Приехала. Привезла море красот и впечатлений. И Праздник на дворе, с которым - всех!
Но поскольку разобраться во всей этой радости и красоте трудно, я для начала - о чайках.
То, что эту птицу сделали символом романтики в силу какой-то чудовищной ошибки и столь же чудовищного неведения, знают, наверное, все. За исключением, наверное, только тех, кто ни разу не был у большой воды и не видел чаек вблизи, не слышал их нежных голосов, не наблюдал за процессом поглощения ими пищи и не обтекал взглядом их набитые пузца на тонких лапках.
Вот выражение ее лица на фоне древнего Иверского монастыря на Валдае.
Думаете, она выпрашивает еду? Нет, она просто удивляется этому миру. Который загадочен и непонятен - всегда. Например, бином Ньютона для чайки выловить из воды брошенный туда хлеб. Она летает над ним кругами, обсуждает со стаей, что ж за диковина появилась в воде (туристов тут море и все кормят птиц), но никак не решается выловить снедь. Как они ловят рыбу - загадка и непонятка уже для меня.
Но Ричард Бах знал, что делал, когда писал свою "Чайку по имени Джонатан Ливингстон". Более противной, прожорливой и земной компашки, чем сородичи главного героя и не вообразить. Вороны? Голуби? О, нет!

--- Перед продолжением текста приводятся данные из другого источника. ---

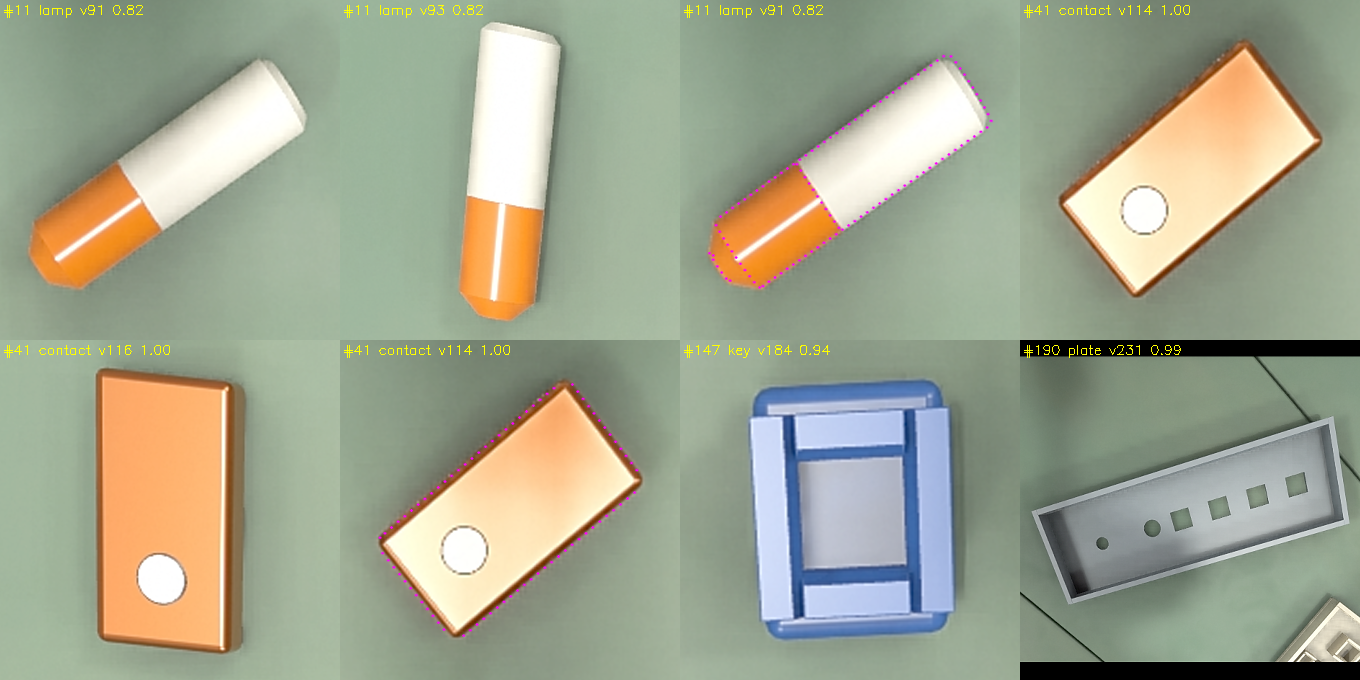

Пожив у озера пять дней, я прониклась уважением к серым городским крылатым бомжикам. Рядом с чайками они благородны, исполнены терпеливого достоинства, немногословны, а вороны к тому же... благозвучны. Я испытываю гордость за них как за представителей мегаполисов в этом диком краю.
По сравнению с тем шумом, который издают чайки, воронье карканье - пение. До сих пор я знала лишь хоровой чаечный гомон, но тут во время неспешных вечерник прогулок по берегу, научилась если не понимать, то различать чаечьий язык.
Прооравшись все разом, завидев в воде хлеб, птички переходят на соло. Кто-то один хватает кусочек и вся стая устремляется за ним, горланя каждая - свое. Когда корочка съедена, начинается отходняк.
Одна садится на воду и мотается туда-суда, будто резиновая уточка в ванне, бормоча что-то себе под нос. Другая носится в воздухе и истошно кричит. Еще несколько белокрылых красавиц кружат над местом происшествия и оживленно его обсуждают.
Отметим, что хлеба в воде при этом плавает изрядно, и добрые блогеры продолжают крошить его, отходя на почтительное расстояние и поворачиваясь спиной, чтобы не пугать птиц. Но нет, они только орут. Со стороны может показаться, будто идет драка за еду. Это не так. Идет дискуссия. А для того, чтобы приступить к трапезе, им нужен кто-то отважный. Например, селезень, который совершит попытку урвать свой кусок пирога, за что получит острым клювом по башке и лишится порции еды.Похожие штуки случаются и в мире людей, увы.
А после в чаечьей стаей вновь начнется жизнь, вновь есть, о чем поговорить.
Чехов, кстати, тоже знал, что делал, когда называл свою "Чайку" - комедией. Ничего смешнее этого птичьего базара нет. Теперь, если мне кто-то скажет "чайка", я улыбнусь, я буду хохотать, даже если в конце пиесы все застрелятся и передерутся из-за недвижимости (или это в другой пиесе?)